On Jan 8, 2:40 am, Matteo <[email protected]> wrote:
> I noticed that in some examples at developers.apple.com Apple is
> adding event listeners on the fly and removing them as soon as they
> are not required. In the drag-n-drop example they add the touchmove
> and touchend events at the end of the touchstart:
>
> this.element.addEventListener('touchmove', function(e) { return
> self.onTouchMove(e) }, false);
> this.element.addEventListener('touchend', function(e) { return
> self.onTouchEnd(e) }, false);
>
> and they try to remove them on touchend:
>
> this.element.removeEventListener('touchmove',function(e){return
> self.onTouchMove(e)},false);
> this.element.removeEventListener('touchend',function(e){return
> self.onTouchEnd(e)},false);
LOL. That dog don't hunt.
>
> As far as I can tell there's no way to remove an anonymous function
> with removeEventListener. Initially I thought it was a webkit feature
> but it turned out that the events are indeed never removed, so at
> every touchstart two new events are appended (a big memory problem).

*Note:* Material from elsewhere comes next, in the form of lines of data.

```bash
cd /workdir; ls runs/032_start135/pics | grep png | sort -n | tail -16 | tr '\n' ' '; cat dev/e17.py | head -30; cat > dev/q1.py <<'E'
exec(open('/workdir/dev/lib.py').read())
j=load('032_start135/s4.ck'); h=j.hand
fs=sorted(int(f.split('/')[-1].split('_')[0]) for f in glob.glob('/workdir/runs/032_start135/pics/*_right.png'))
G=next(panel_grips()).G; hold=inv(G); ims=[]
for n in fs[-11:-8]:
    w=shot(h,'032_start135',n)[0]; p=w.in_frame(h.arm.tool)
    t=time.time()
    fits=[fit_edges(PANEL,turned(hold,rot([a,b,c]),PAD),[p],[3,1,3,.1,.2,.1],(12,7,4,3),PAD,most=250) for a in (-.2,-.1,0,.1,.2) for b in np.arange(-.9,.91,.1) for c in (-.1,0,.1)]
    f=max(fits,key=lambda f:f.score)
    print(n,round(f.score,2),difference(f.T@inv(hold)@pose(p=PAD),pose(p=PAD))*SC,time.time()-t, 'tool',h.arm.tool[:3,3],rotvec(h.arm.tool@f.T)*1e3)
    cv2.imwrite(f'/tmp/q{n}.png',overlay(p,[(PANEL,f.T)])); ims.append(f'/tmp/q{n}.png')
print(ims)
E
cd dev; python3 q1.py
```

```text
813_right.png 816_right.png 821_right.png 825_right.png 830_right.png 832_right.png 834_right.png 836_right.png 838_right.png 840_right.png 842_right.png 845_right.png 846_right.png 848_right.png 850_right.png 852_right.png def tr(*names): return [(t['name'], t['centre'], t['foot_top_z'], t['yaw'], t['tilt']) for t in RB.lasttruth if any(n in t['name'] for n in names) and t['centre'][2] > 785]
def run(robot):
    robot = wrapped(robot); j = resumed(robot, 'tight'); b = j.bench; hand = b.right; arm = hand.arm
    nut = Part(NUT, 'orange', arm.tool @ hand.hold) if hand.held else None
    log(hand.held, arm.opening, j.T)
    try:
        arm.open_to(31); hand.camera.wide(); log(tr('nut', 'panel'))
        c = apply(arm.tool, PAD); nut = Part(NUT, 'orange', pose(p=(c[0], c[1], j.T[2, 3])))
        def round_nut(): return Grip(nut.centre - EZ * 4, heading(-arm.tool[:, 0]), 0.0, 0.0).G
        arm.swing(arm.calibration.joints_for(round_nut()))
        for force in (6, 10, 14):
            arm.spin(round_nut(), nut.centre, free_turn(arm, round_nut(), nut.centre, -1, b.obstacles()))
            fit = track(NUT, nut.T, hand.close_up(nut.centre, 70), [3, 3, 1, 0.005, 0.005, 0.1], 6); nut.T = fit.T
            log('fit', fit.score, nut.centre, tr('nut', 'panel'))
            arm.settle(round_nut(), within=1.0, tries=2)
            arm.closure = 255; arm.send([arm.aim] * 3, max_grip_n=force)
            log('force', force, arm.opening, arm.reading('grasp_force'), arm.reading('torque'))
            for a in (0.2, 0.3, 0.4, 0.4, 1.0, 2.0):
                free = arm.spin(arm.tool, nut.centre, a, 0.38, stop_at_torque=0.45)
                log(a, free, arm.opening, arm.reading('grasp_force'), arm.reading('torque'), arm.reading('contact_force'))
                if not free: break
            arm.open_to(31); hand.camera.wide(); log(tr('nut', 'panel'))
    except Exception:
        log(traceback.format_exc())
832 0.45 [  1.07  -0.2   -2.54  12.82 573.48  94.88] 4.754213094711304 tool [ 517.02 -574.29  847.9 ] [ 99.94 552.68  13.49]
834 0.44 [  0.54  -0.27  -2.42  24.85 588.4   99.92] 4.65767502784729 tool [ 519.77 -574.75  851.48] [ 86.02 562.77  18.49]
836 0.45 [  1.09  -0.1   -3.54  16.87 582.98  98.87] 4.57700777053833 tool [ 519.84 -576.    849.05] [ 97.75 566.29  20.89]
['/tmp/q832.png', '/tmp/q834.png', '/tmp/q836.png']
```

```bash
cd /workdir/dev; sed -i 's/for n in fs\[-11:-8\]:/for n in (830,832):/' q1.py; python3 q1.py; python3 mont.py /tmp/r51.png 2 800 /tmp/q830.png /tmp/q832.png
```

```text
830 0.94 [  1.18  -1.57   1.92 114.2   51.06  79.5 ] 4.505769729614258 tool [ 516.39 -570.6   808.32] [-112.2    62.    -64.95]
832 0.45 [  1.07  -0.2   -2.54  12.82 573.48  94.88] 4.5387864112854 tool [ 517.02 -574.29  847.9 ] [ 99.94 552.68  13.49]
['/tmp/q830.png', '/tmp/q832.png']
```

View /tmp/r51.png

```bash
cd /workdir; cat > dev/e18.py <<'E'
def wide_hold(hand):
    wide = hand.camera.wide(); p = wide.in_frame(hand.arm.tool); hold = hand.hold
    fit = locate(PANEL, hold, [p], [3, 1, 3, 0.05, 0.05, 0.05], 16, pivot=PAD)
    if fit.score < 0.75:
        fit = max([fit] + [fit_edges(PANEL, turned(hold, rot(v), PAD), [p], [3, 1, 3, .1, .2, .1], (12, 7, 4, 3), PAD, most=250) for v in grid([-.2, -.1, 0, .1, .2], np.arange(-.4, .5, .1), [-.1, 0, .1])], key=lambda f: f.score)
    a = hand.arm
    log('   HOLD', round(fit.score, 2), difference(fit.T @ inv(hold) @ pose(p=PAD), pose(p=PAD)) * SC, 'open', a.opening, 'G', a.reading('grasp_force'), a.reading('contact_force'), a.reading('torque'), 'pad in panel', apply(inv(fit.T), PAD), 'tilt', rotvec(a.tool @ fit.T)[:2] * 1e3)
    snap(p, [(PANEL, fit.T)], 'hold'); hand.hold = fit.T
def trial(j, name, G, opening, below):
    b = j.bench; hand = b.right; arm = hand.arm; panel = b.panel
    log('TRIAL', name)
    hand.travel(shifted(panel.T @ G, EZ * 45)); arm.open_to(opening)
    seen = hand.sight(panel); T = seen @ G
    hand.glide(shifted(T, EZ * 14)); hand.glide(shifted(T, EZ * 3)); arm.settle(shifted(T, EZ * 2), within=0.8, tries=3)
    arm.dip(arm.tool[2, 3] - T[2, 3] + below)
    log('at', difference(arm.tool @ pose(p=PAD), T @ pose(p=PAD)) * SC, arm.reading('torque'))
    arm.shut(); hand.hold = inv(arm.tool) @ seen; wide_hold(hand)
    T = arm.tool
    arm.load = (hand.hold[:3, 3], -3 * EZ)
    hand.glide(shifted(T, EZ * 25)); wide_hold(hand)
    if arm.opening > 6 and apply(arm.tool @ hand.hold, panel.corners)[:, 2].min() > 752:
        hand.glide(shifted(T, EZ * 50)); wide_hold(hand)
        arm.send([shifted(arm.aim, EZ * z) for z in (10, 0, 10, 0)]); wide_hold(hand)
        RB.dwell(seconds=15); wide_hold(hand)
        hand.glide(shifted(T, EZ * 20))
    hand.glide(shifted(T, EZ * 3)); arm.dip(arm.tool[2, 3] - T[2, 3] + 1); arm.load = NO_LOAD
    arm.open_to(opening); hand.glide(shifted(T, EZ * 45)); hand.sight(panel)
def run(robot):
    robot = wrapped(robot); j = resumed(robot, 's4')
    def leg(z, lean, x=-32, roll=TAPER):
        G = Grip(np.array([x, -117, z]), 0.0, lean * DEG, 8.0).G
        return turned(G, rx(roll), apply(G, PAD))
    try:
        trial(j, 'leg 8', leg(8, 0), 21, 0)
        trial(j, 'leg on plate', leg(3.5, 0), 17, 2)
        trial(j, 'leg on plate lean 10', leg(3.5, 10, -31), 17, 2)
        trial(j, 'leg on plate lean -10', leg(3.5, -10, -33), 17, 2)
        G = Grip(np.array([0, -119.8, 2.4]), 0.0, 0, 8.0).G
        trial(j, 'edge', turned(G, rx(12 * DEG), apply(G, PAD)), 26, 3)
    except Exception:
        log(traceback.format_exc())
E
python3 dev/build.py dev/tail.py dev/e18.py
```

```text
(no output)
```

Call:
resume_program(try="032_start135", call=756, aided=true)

Yep. Beware of examples from strangers, regardless of the domain.
>
> a very quick and dummy solution could be to create the event with
> something like:
>
> this.element.addEventListener('touchmove', obj = function(e) { return
> self.onTouchMove(e) }, false);
>
> and remove it with:
>
> this.element.removeEventListener('touchmove', obj, false);
Something like that.
>
> I'm not trying to discredit the examples at developers.apple.com, they
You succeeded in discrediting a bad example. No need to apologize for
that.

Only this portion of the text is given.